Place-names are a good index of the extent and strength of the tide of Slav immigration.  All along the coast, from the mouth of the Danube to the head of the Adriatic, the Greek and Roman names have been retained though places have often been given alternative names by the Slavonic settlers.  Thrace, especially the south-eastern part, and Albania have the fewest Slavonic place-names.  In Macedonia and Lower Moesia (Bulgaria) very few classical names have survived, while in Upper Moesia (Serbia) and the interior of Dalmatia (Bosnia, Hercegovina, and Montenegro) they have entirely disappeared.  The Slavs themselves, though their tribal names were known, were until the ninth century usually called collectively S(k)lavini ([Greek:  Sklabaenoi]) by the Greeks, and all the inland parts of the peninsula were for long termed by them ‘the S(k)lavonias’ ([Greek:  Sklabiniai]).
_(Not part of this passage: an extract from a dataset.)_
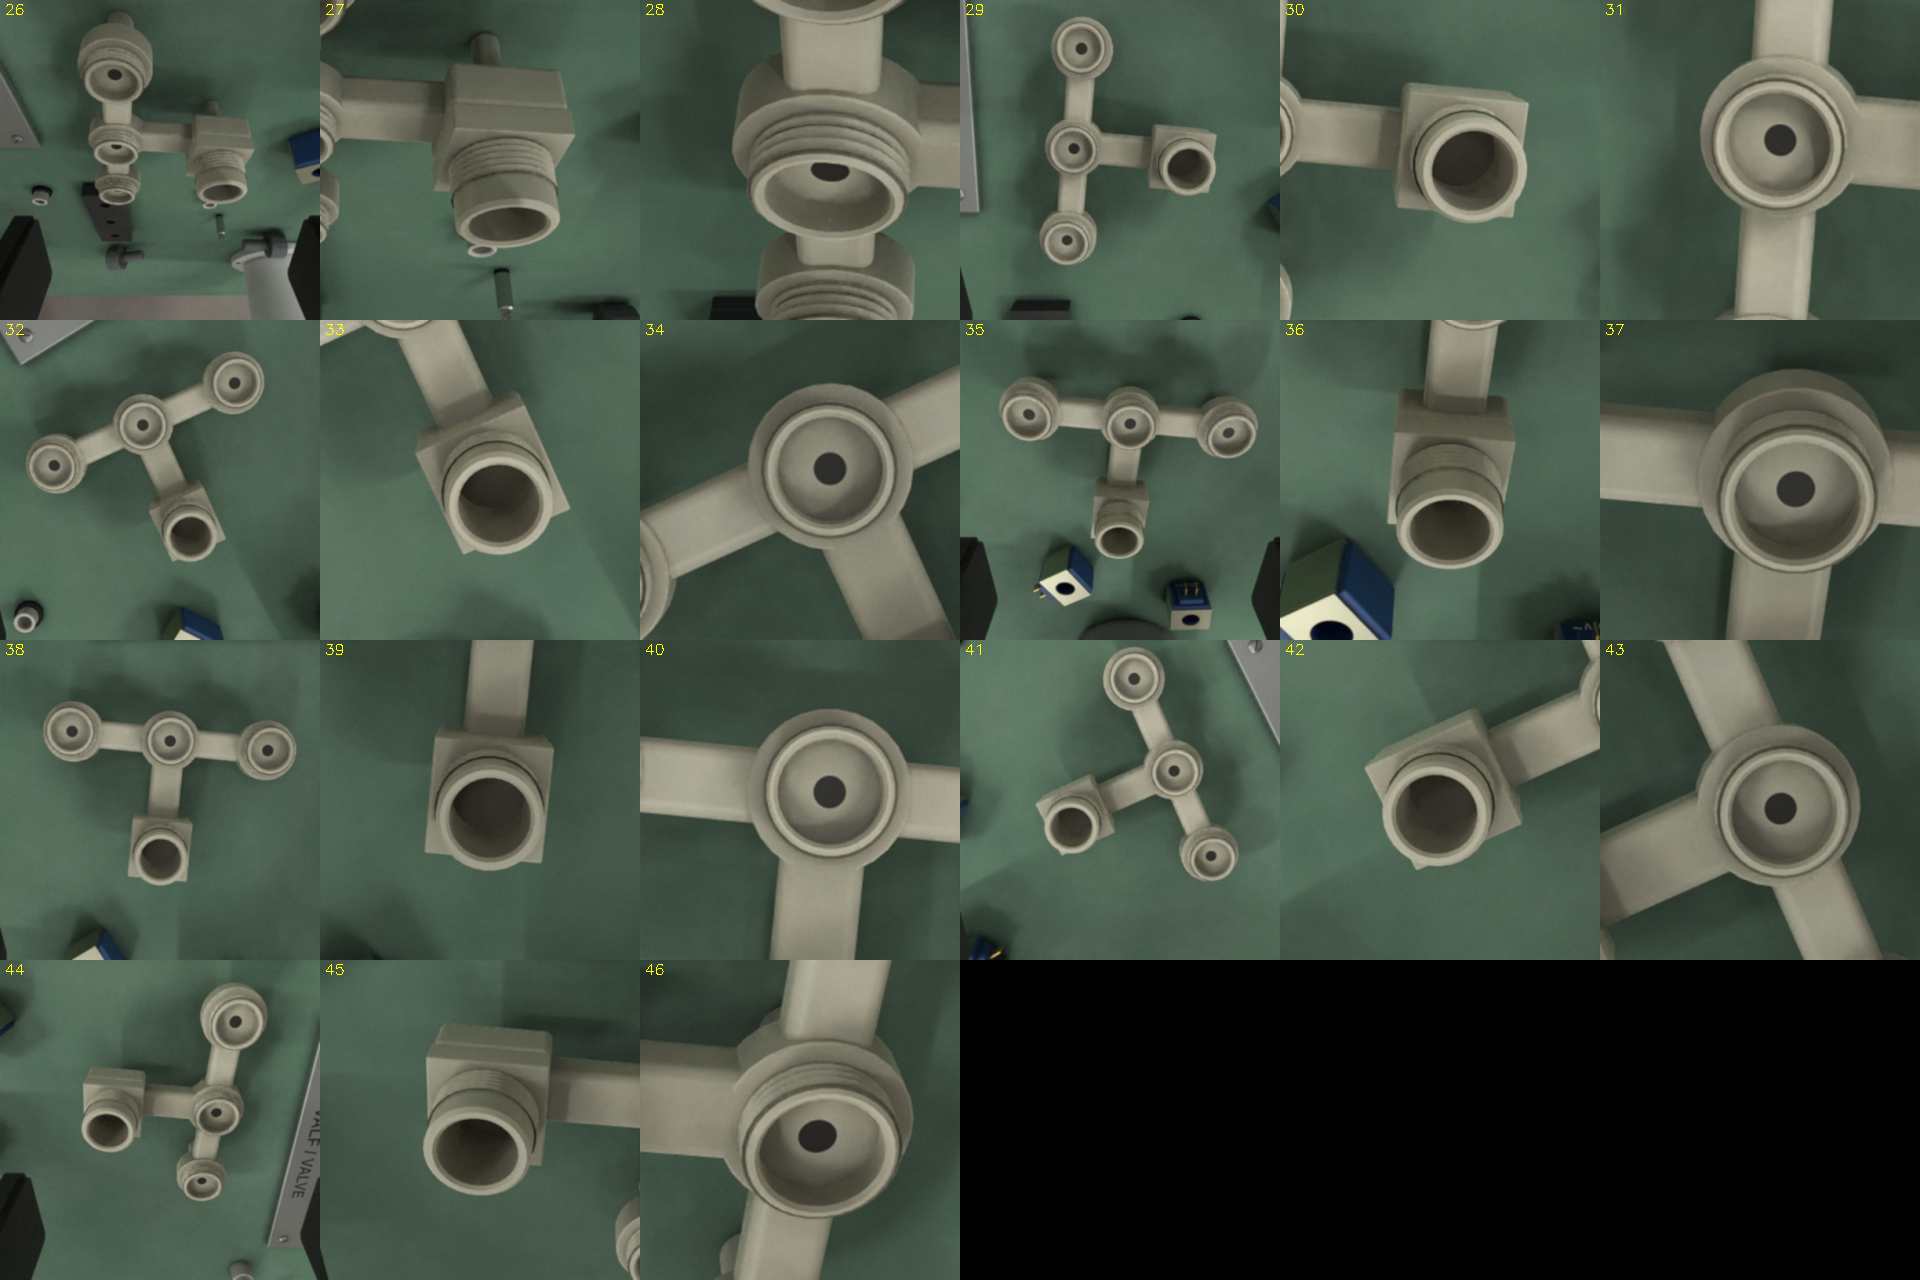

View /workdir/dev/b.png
During the seventh century, dating from the defeat of the Slavs and Avars before the walls of Constantinople in 626 and the final triumph of the emperor over the Persians in 628, the influence and power of the Greeks began to reassert itself throughout the peninsula as far north as the Danube; this process was coincident with the decline of the might of the Avars.  It was the custom of the astute Byzantine diplomacy to look on and speak of lands which had been occupied by the various barbarian invaders as grants made to them through the generosity of the emperor; by this means, by dint also of lavishing titles and substantial incomes to the invaders’ chiefs, by making the most of their mutual jealousies, and also by enlisting regiments of Slavonic mercenaries in the imperial armies, the supremacy of Constantinople was regained far more effectively than it could have been by the continual and exhausting use of force.

BULGARIA

4

The Arrival of the Bulgars in the Balkan Peninsula, 600-700

The progress of the Bulgars towards the Balkan peninsula, and indeed all their movements until their final establishment there in the seventh century, are involved in obscurity.  They are first mentioned by name in classical and Armenian sources in 482 as living in the steppes to the north of the Black Sea amongst other Asiatic tribes, and it has been assumed by some that at the end of the fifth and throughout the sixth century they were associated first with the Huns and later with the Avars and Slavs in the various incursions into and invasions of the eastern empire which have already been enumerated.  It is the tendency of Bulgarian historians, who scornfully point to the fact that the history of Russia only dates from the ninth century, to exaggerate the antiquity of their own and to claim as early a date as possible for the authentic appearance of their ancestors on the kaleidoscopic stage of the Balkan theatre.  They are also unwilling to admit that they were anticipated by the Slavs; they prefer to think that the Slavs only insinuated themselves there thanks to the energy of the Bulgars’ offensive against the Greeks, and that as soon as the Bulgars had leisure to look about them they found all the best places already occupied by the anarchic Slavs.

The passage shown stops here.